Perhaps it is Mimi, who drives Shutu towards the final resolution of the drama, as she ‘rapes’ the ‘girly’ Shutu (She tells him in one of the scenes that he is pretty like a girl), and leaves him to his fate.

The scene where, Shutu, filled with passion for Mimi, leaves Tani behind, asking her to keep searching for her lost puppy so that he could go riding with the seductive and misleading Mimi, establishes a brilliant dynamics between the puppy, Tani, and Shutu. The puppy sits dejected on the balcony as Tani forsakes him to run after her beloved Shutuda, and see him ride off with another woman, having tricked her. Heartbroken, she stands there with tears rolling down her eyes. The re-imagining of the age-old love triangle bears the testimony to a moving masterstroke from the director-artist.

That is the moment Shutu looses all, even himself.
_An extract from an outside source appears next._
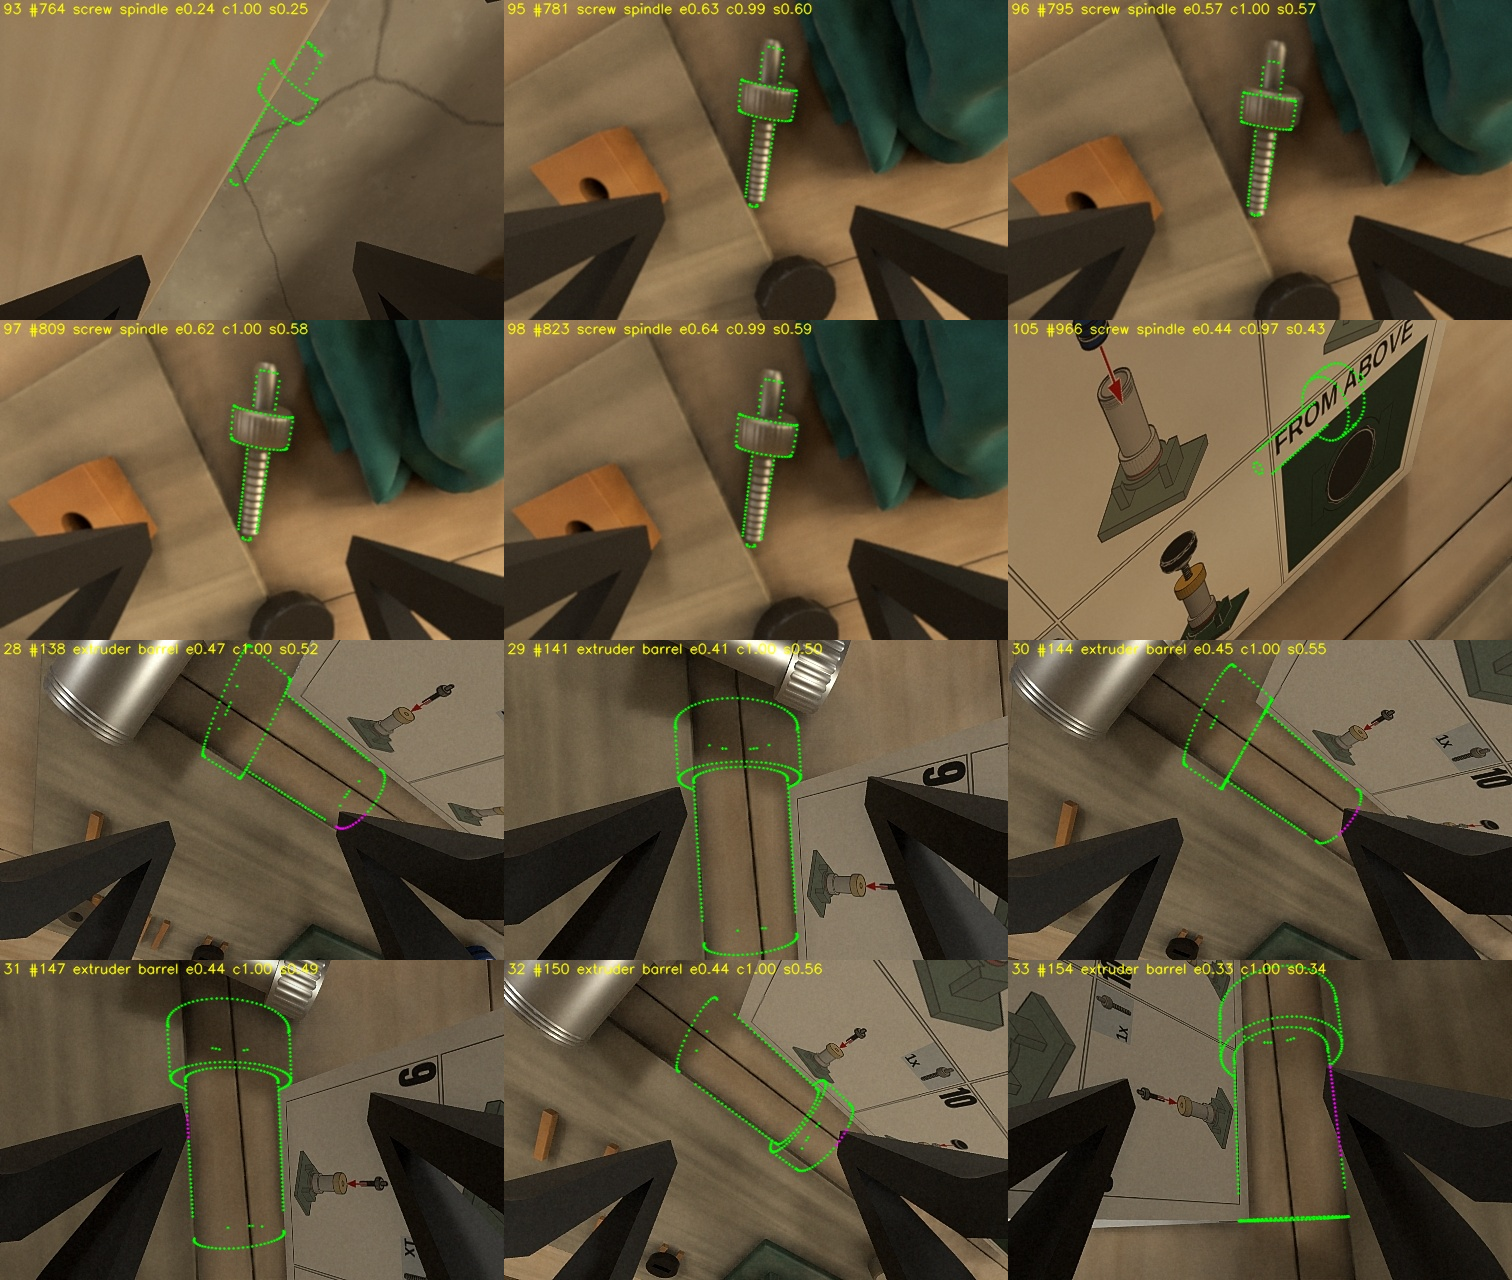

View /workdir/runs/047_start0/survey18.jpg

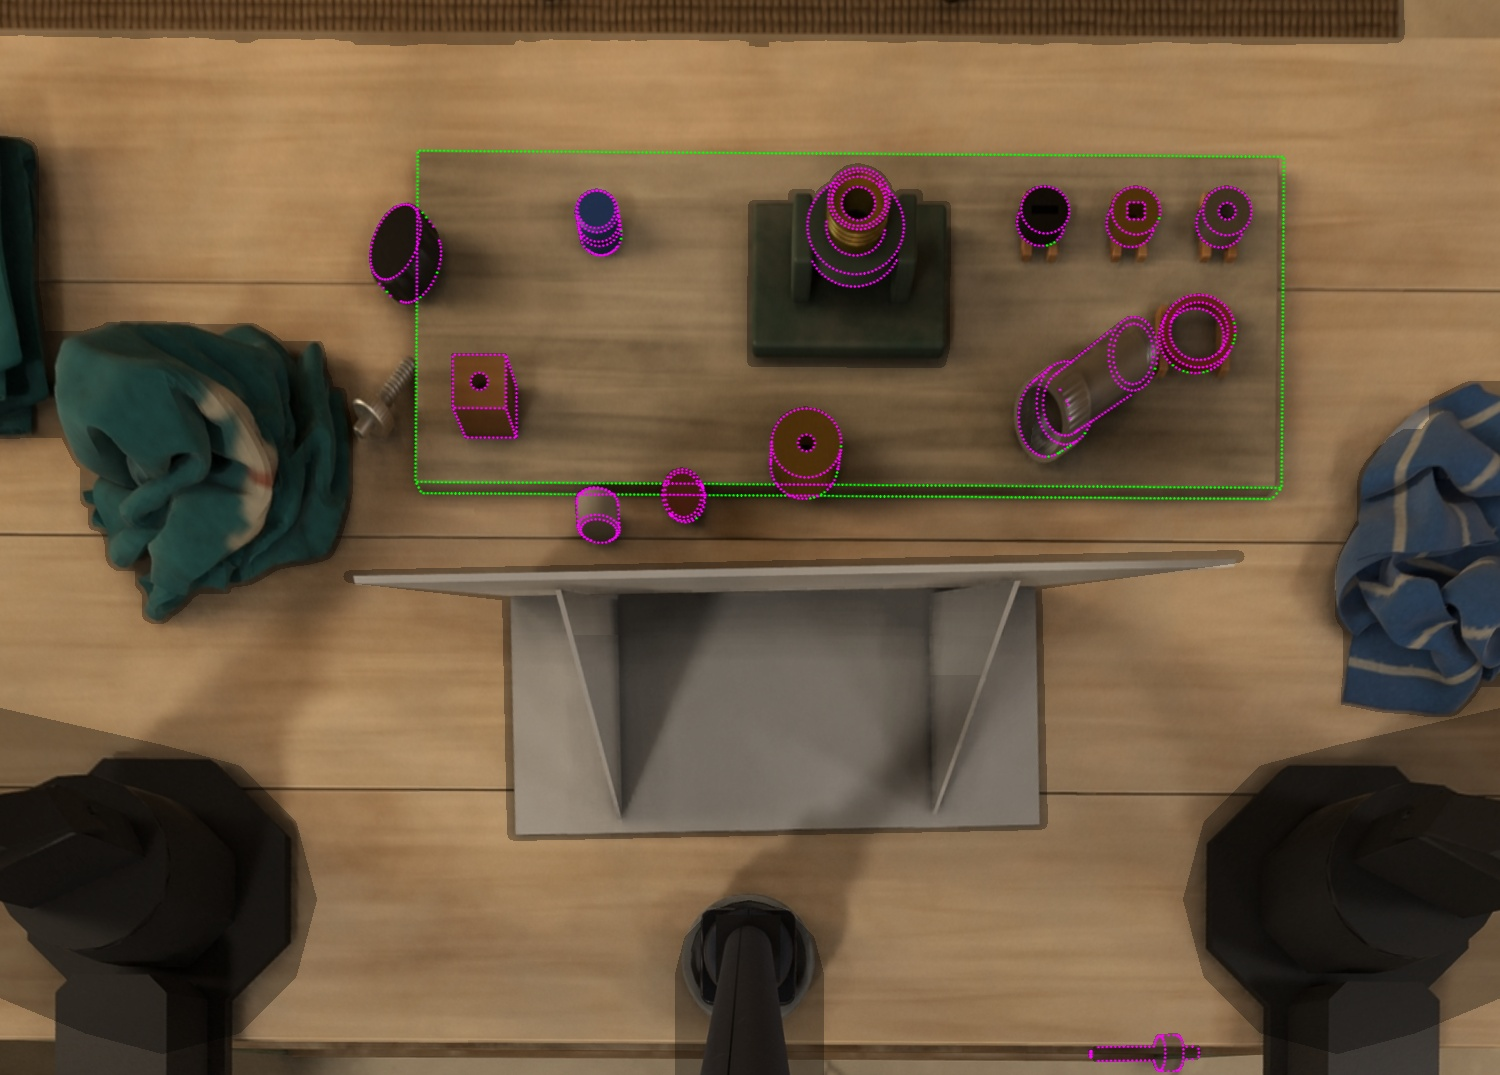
That Shutu is a brilliant student, that he might be physically weaker than Nandu but every time beats him at chess, that he is so full of compassion, that irrespective of all their neglect, jibes, condescension, Shutu runs errands for them with a smile, that all he wants, needs, and desires is a little love and understanding from the world, runs as an undercurrent throughout the film.

There is a scene where Tani and Shutu are playing in the garden, and Tani notices that all the names, that of her mom, dad, Mimi, Vikram, are inscribed on several tree trunks populating their garden, but not that of Shutu’s, establishing the fact that they were childhood friends, and although Shutu belonged to the same group albeit he was the inconspicuous and ‘othered’ part of it.

The final scene has such a relaxed banality about it that the end comes as a surprise. O.P Bakshi is busy cleaning his old gun when Shutu expresses his desire to just learn how to hold it. The gun runs as a motif in the film, it appears in many a frame and also in one of Shutu’s nightmares. As O.P. Bakshi reluctantly tries to teach Shutu how to use it, he overpowers the old man and snatches it away from him. Meanwhile the entire family comes running to the spot and Shutu points the gun at Vikram, his biggest nemesis in the movie, soon realizing that probably he himself is his most formidable adversary, at least that is what years of neglect and ignominy in the hands of his own people, drives him to believe, something that he realizes he is too weak to resist. So he holds the barrel of the gun right under his chin and shoots himself.

The blood splatters on the nearest tree forming a sinister pattern.

Shutu finally does inscribe his name on a tree trunk.

Shutu says little in the movie but every fold on his forehead, every look in his eyes, every twitch of his body seems like an entry out of Sylvia Plath’s journal,

“Can you understand? Someone, somewhere, can you understand me a little, love me a little? For all my despair, for all my ideals, for all that – I love life. But it is hard, and I have so much – so very much to learn.”